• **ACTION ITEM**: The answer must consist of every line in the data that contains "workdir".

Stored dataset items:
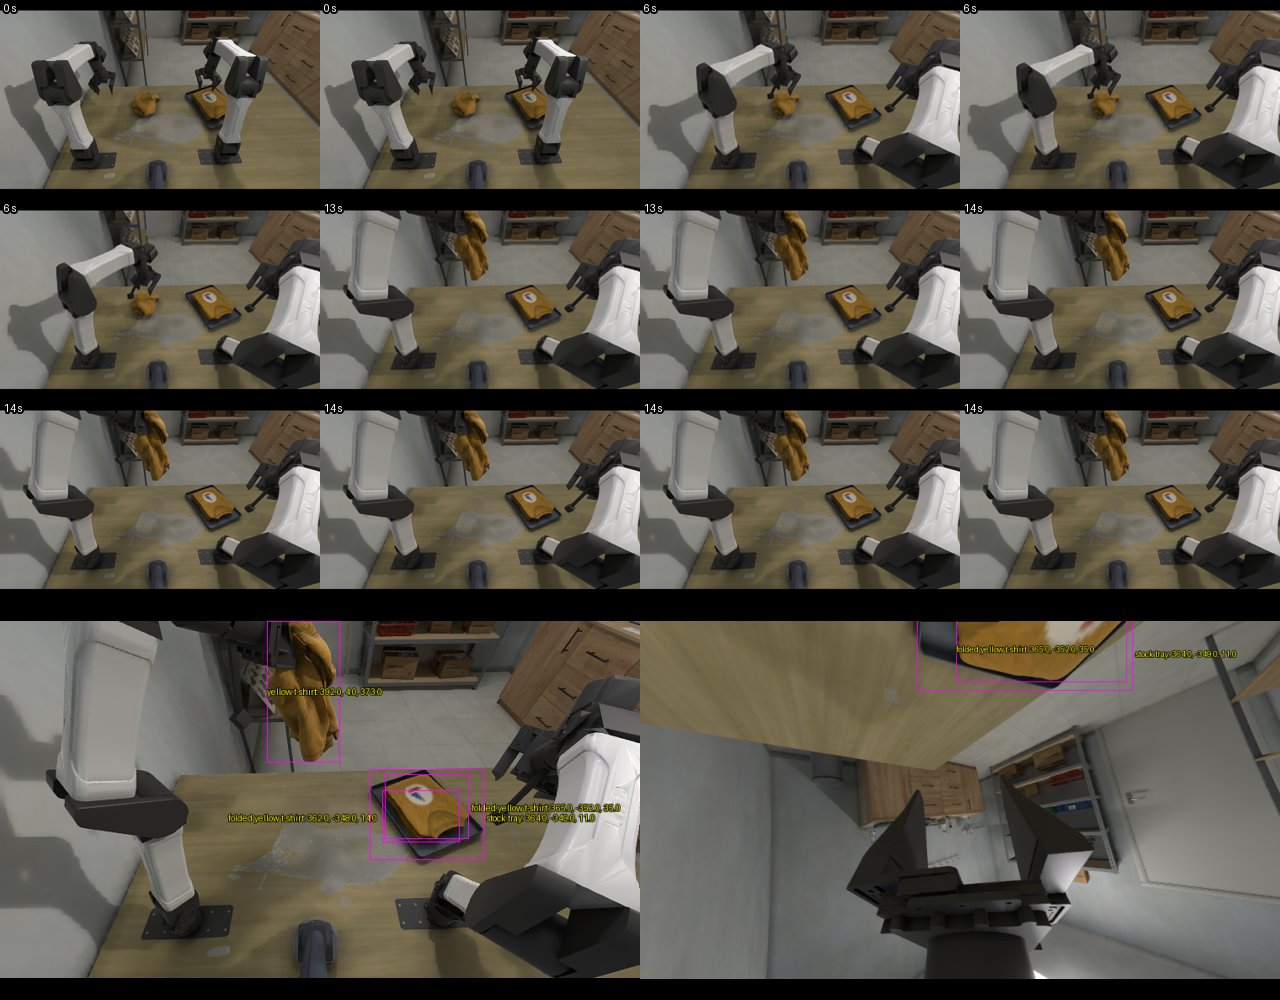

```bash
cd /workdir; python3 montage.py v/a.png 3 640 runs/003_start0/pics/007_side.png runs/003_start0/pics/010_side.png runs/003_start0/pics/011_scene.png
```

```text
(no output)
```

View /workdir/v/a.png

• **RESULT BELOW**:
cd /workdir; python3 montage.py v/a.png 3 640 runs/003_start0/pics/007_side.png runs/003_start0/pics/010_side.png runs/003_start0/pics/011_scene.png
View /workdir/v/a.png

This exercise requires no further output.